Ich fand sie ab 1954 auf dem Bergwerk "Ewald-Fortsetzung" (später Bergwerk Haard). Dort habe ich bis zur Rente als Lokführer gearbeitet und die Bergleute in die jeweiligen Abbaureviere gefahren und zu Schichtende wieder abgeholt.
R.M.: Wie war es in der Gemeinde Oer-Erkenschwick? Warst du dort aktiv?
H.M. Ja, natürlich im Bereich der Musik, insbesondere als Dirigent und Chorleiter aber auch mit meiner Geige. Insgesamt habe ich 34 Jahre den Gemeindechor geleitet.
Ich war auch als Amtsträger zum Unterdiakon ordiniert, ein Amt, welches es heute nicht mehr gibt.

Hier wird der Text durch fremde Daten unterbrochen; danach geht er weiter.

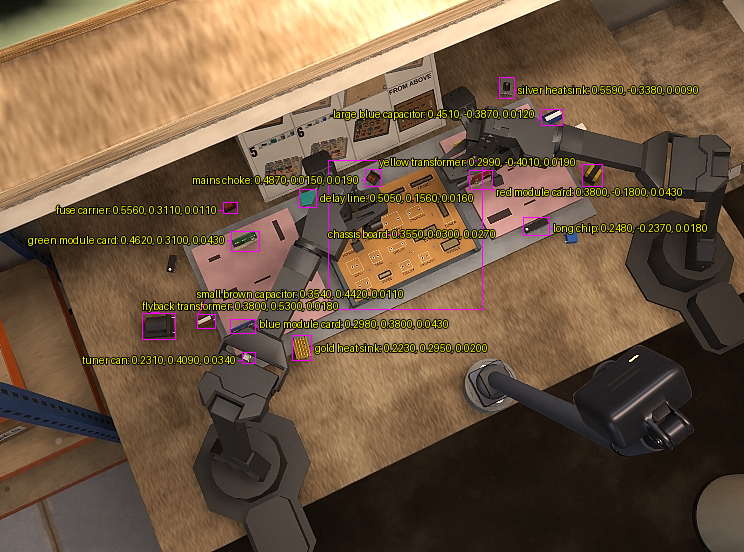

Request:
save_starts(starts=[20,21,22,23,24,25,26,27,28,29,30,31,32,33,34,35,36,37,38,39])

Dies habe ich bis zu meiner Ruhesetzung am 07.02.1991 ausgeübt.
R.M.: Wenn du die 100 Jahre zurückblickst, welche Personen haben dich besonders geprägt?
H.M.: In der Kirche war es sicher Stammapostel Walter Schmidt, der eine ganze Generation und auch mich sehr stark geprägt hat. Und auch mein Schwiegervater – Evangelist Möller- war mir zeitlebens ein großes Vorbild.
R.M.: Wie lange warst du verheiratet?
H.M. Meine Frau und ich durften unsere silberne, goldene, diamantene und sogar die eiserne Hochzeit gemeinsam erleben.
Zur eisernen Hochzeit im Jahr 2013 kam Apostel Hoyer zu uns in unsere Wohnung, um uns den Segen zu spenden. Das war für uns ein ganz besonderes Erlebnis.
Nicht lange danach, ist meine geliebte Ehefrau leider in Folge eines Schlaganfalls im Februar 2014 heimgegangen. Auch wenn es jetzt schon einige Zeit her ist, beschäftigt mich der Verlust immer noch sehr.
R.M.: Du lebst hier ein einem Seniorenheim. Fühlst du dich hier wohl?
H.M.: Seit August 2018 lebe ich hier im Matthias-Claudius-Zentrum in Oer-Erkenschwick. Ich fühle mich hier wirklich wohl und auch gut versorgt.
R.M.: Wir gratulieren dir herzlich zu deinem außerordentlichen Geburtstagsjubiläum und wünschen dir weiterhin Gottes Gnade und Segen.
Ganz herzlich möchten wir dir danken, dass du uns einen Einblick in dein Leben geschenkt hast.